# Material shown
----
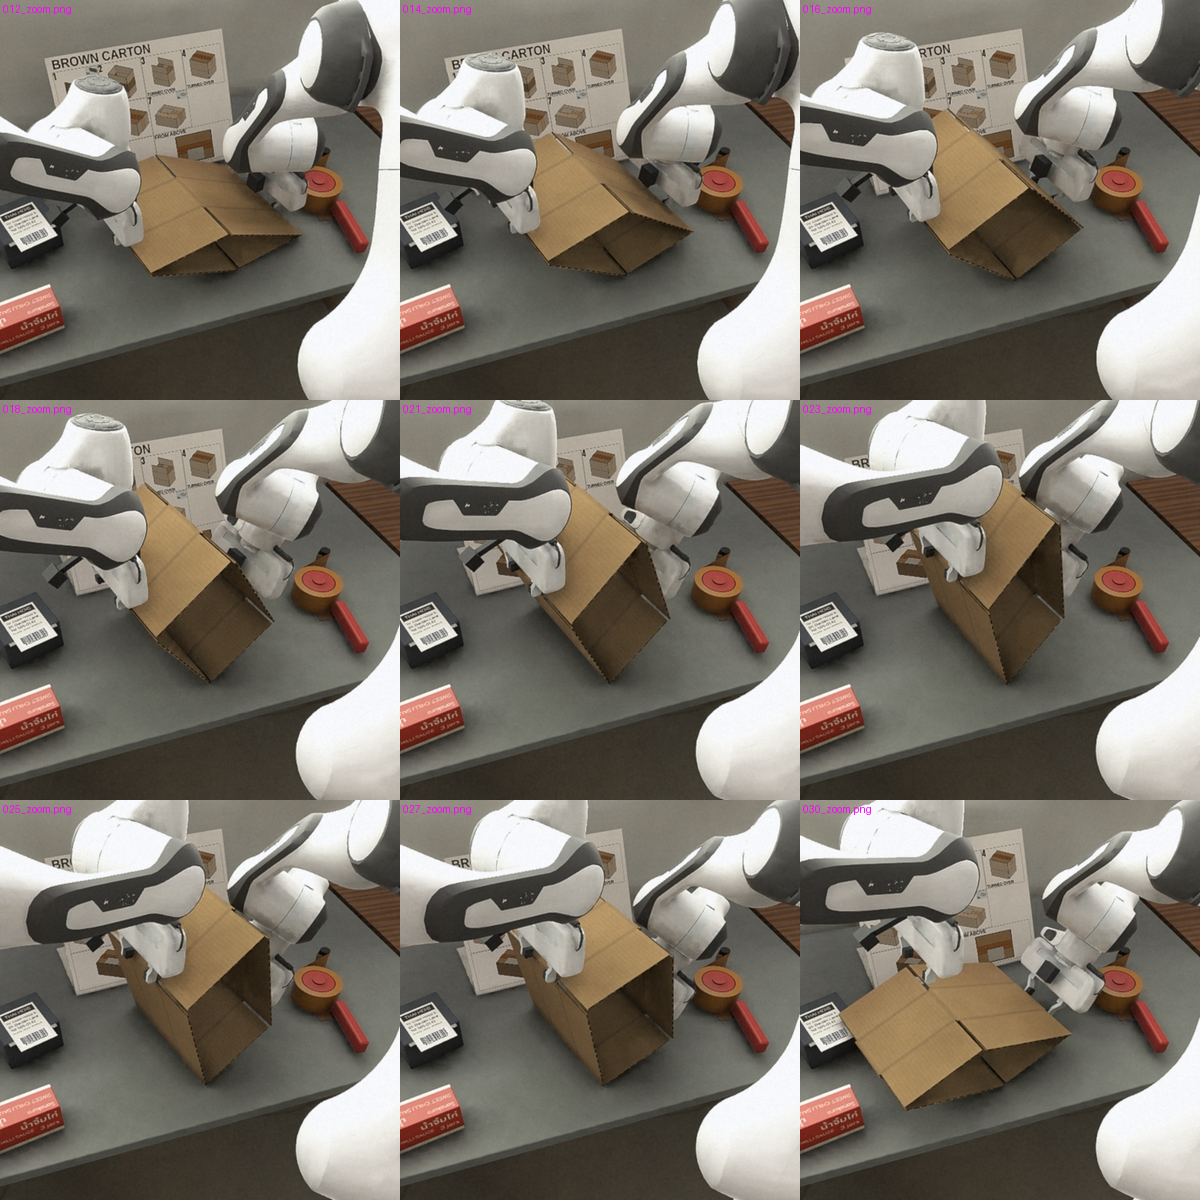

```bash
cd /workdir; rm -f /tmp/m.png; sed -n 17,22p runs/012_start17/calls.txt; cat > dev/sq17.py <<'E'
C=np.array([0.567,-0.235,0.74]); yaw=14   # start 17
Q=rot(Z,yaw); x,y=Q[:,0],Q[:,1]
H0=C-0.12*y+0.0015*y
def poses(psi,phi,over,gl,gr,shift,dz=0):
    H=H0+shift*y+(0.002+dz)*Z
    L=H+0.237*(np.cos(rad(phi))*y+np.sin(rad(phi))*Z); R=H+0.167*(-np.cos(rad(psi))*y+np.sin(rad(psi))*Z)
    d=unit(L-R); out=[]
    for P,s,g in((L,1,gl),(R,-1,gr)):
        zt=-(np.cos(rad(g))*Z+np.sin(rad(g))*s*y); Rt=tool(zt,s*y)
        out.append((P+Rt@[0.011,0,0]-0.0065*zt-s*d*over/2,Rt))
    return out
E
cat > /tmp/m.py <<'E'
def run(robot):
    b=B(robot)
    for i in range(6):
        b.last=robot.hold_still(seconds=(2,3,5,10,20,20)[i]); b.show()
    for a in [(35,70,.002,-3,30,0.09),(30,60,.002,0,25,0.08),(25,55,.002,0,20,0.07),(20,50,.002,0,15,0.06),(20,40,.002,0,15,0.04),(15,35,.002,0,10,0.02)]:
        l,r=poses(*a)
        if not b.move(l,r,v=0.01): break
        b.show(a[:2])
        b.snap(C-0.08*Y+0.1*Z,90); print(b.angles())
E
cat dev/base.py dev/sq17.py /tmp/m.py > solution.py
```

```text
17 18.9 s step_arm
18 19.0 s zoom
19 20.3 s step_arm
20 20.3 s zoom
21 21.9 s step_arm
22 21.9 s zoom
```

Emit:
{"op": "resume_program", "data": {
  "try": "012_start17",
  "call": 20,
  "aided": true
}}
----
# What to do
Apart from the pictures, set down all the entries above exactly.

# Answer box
```bash
cd /workdir; rm -f /tmp/m.png; sed -n 17,22p runs/012_start17/calls.txt; cat > dev/sq17.py <<'E'
C=np.array([0.567,-0.235,0.74]); yaw=14   # start 17
Q=rot(Z,yaw); x,y=Q[:,0],Q[:,1]
H0=C-0.12*y+0.0015*y
def poses(psi,phi,over,gl,gr,shift,dz=0):
    H=H0+shift*y+(0.002+dz)*Z
    L=H+0.237*(np.cos(rad(phi))*y+np.sin(rad(phi))*Z); R=H+0.167*(-np.cos(rad(psi))*y+np.sin(rad(psi))*Z)
    d=unit(L-R); out=[]
    for P,s,g in((L,1,gl),(R,-1,gr)):
        zt=-(np.cos(rad(g))*Z+np.sin(rad(g))*s*y); Rt=tool(zt,s*y)
        out.append((P+Rt@[0.011,0,0]-0.0065*zt-s*d*over/2,Rt))
    return out
E
cat > /tmp/m.py <<'E'
def run(robot):
    b=B(robot)
    for i in range(6):
        b.last=robot.hold_still(seconds=(2,3,5,10,20,20)[i]); b.show()
    for a in [(35,70,.002,-3,30,0.09),(30,60,.002,0,25,0.08),(25,55,.002,0,20,0.07),(20,50,.002,0,15,0.06),(20,40,.002,0,15,0.04),(15,35,.002,0,10,0.02)]:
        l,r=poses(*a)
        if not b.move(l,r,v=0.01): break
        b.show(a[:2])
        b.snap(C-0.08*Y+0.1*Z,90); print(b.angles())
E
cat dev/base.py dev/sq17.py /tmp/m.py > solution.py
```

```text
17 18.9 s step_arm
18 19.0 s zoom
19 20.3 s step_arm
20 20.3 s zoom
21 21.9 s step_arm
22 21.9 s zoom
```

Emit:
{"op": "resume_program", "data": {
  "try": "012_start17",
  "call": 20,
  "aided": true
}}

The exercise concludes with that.